Elk jaar op 1 februari is het de Internationale Dag van de Hijab. In 2013 is die dag in het leven geroepen om aandacht te vragen voor de miljoenen islamitische vrouwen die wereldwijd een dergelijke hoofddoek dragen. Religieuze overwegingen en tradities zijn belangrijke redenen om het dragen van een hoofddoek voor te schrijven. Maar ook onder niet-religieuze vrouwen in Nederland en België was dit kledingstuk populair om het hoofd – meer specifiek het kapsel – te beschermen tegen wind en regen. De hoofddoekdracht heeft dan ook zijn sporen nagelaten in de woordenschat van het Nederlands.
Een wiel op je hoofd?
Om me te beperken tot de periode tot 1500: de middeleeuwers hadden verschillende woorden voor hoofddoek, waaronder wiel en wijl. Beide woorden gaan terug op het Latijnse velum in de betekenis van ‘sluier’. Hoewel vrouwen in het algemeen ze ook droegen, waren het vooral nonnen die zich hiermee tooiden. Als van iemand gezegd werd dat zij die wiel ontfaen [ontvangen] had, betekende dit dat zij non geworden was.

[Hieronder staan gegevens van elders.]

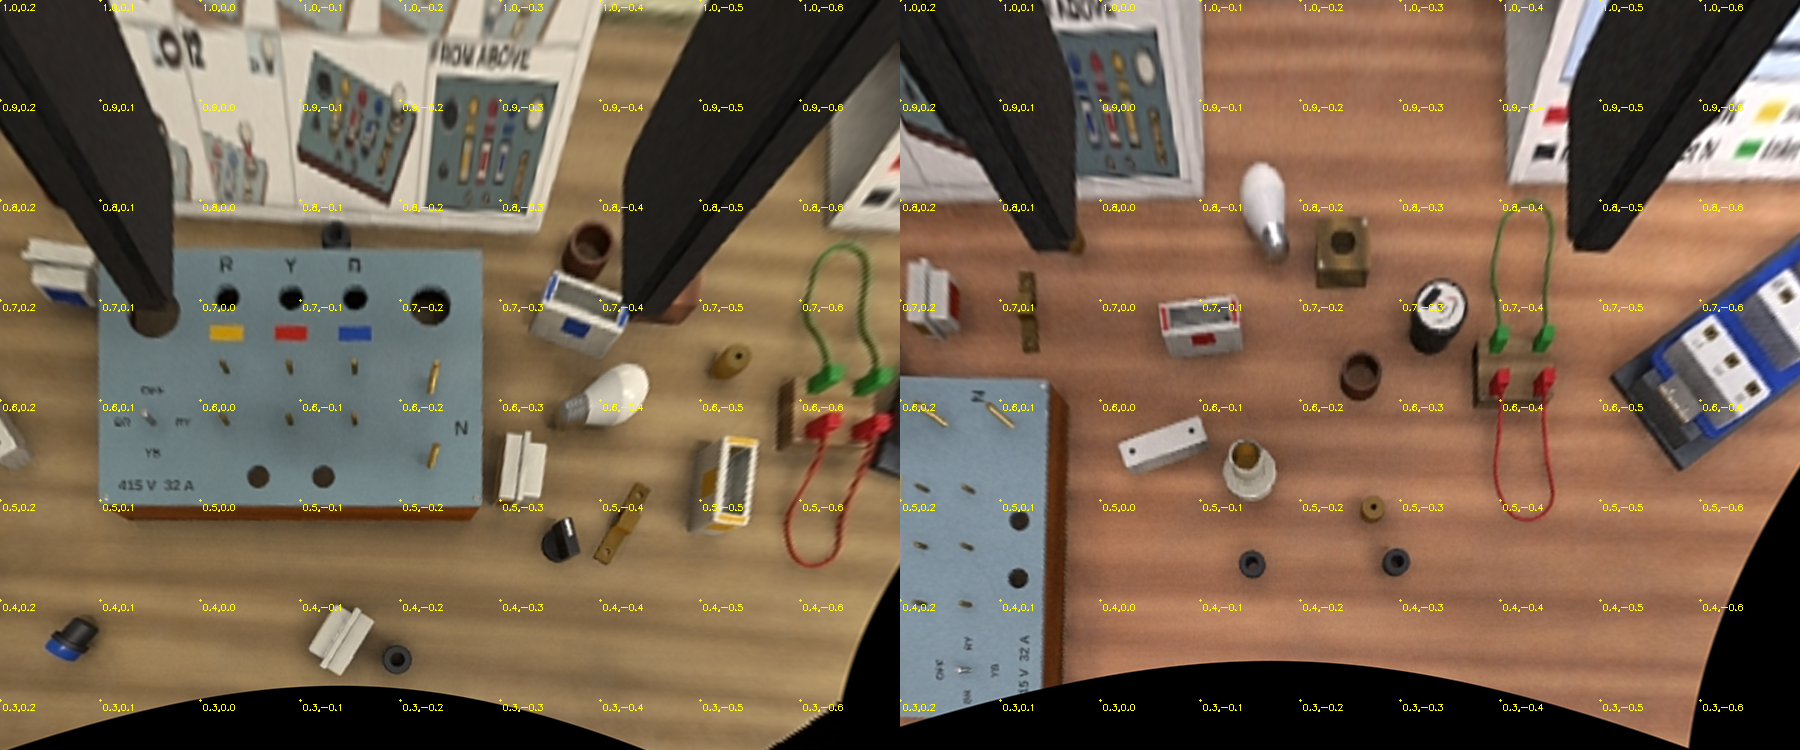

Het gewone woord voor hoofddoek in het Middelnederlands was doek. De hoofddoek was toen wel bekend maar die had geen betrekking op een dunne lap stof, maar op een stevige kap, die volgens het Middelnederlandsch Woordenboek “iets van voren buiten het hoofd uitstak en aan de beide zijden van het gelaat in plooien op de schouders viel en over den hals hing”.
Aan het hoofd
Een van de oudste en interessantste woorden voor de hoofddoek vind ik koeverkief, dat al in de dertiende eeuw is aangetroffen. Wie vermoedt dat de eerste drie letters van het woord iets te maken hebben met het melkgevend boerderijdier, komt bedrogen uit. Het woord bestaat uit de stam van het Oudfranse werkwoord couvrir of het Oudpicardische werkwoord kuevrir ‘bedekken’ en het Oudfranse zelfstandige naamwoord chef of het Oudpicardische zelfstandig naamwoord kief ‘hoofd’. In het Engels is de oorspronkelijke Oudfranse vorm couvrechef nog enigszins terug te zien in het woord kerchief ‘sjaal, halsdoek, schouderdoek, omslagdoek’ en in handkerchief, ‘zakdoek’.
Oorspronkelijk gaan de vormen –kief, –chief en –chef terug op het Latijnse woord caput, dat ‘hoofd’ betekent. In het Middelnederlands hebben die vormen zich nog gehandhaafd in de woorden civetein, kivetein en chieftein voor ‘hoofdman’. Later zijn ze verdrongen door de vorm kapitein, die via het Franse capitaine teruggaat op het Middellatijnse capitaneus. Deze zal zeker een fraai hoofddeksel hebben gedragen om zich te onderscheiden van zijn ondergeschikten, al zal dat zeker geen hoofddoek zijn geweest.